Peu avant son décès en novembre 2014 des suites d’une grave insuffisance cardiaque, Danièle Hermann avait entrepris d’écrire une autobiographie où elle retracerait les combats de son existence et où elle évoquerait avec ses mots aussi passionnés qu’envoûtants son amour inconditionnel de la vie. Cet amour de la vie grâce auquel elle avait pu éloigner la maladie, comprendre une souffrance physique parfois intolérable. Danièle Hermann n’était pas une malade, elle était avant tout une femme. Une femme généreuse à la personnalité forte et complexe. Une femme de coeur.

Chaque mois, nous publierons des extraits choisis du manuscrit de Danièle. Afin de rendre hommage à cette amoureuse de la littérature, notamment de Marguerite Duras et d’Ernest Hemingway, qui aurait tant rêvé de voir son texte publié. Son rêve, nous le rendons aujourd’hui possible. Nous vous souhaitons une belle lecture des « Mots de Danièle ».

« Ma vie est à vivre, ici, tout de suite. À l’instant. Et il n’est pas question de la  brader, de la mettre au rabais, il me faut la vivre en grand, en large, en couleur. Dans l’euphorie.

Bouger, courir, mais aussi me ressentir à l’intérieur de ce corps que je suis et où nulle part ailleurs, je ne saurais être.

Être là au mieux que je peux, dans cet espace de temps qui m’appartient et m’appartiendra toujours. Parce que j’ai eu la chance de venir au monde et que je suis là pour l’éternité, épinglée dans le ruban du temps. Tout ce qui me sera accordé d’existence restera à jamais comme une minuscule étendue bien bornée, dans l’étendue des siècles. Ma vie à perpétuité, dans un éternel présent, épinglée quelque part dans le ruban infini du temps qui passe.

Ruban illusoire, et pourtant…

Rien ne pourra m’effacer. Rien. Voilà mon éternité. Parce que je suis venue au monde, un jour.

Parce que j’ai eu cet honneur de naître.

Les images sont là, éparpillées, comme des feuilles tombées du haut de l’arbre. En désordre. Histoire en feuilles éparses.

L’image est là. La première qui lui viendra. Qui remontera jusqu’à elle.

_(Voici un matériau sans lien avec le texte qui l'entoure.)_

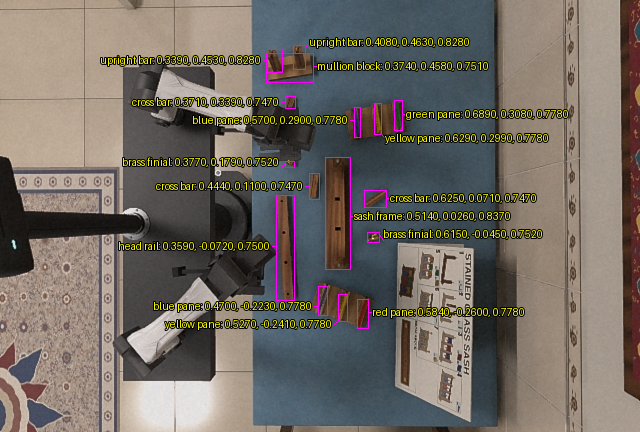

C’est l’image d’une petite fille, six ans pas plus,  joyeuse, malicieuse, concentré d’énergie échappé dans un jardin plein de soleil, une petite fille qui retire ses chaussures, va les jeter dans les buissons et pieds nus, en courant, revient vers le banc où est assise sa grand-mère et les deux amies de sa grand-mère. C’est l’image d’une grand-mère et de ses deux amies qui vont chercher de tous côtés dans le jardin les chaussures de la petite fille, qui elle, les suit en riant gaiement. C’est l’image d’avant la brisure. »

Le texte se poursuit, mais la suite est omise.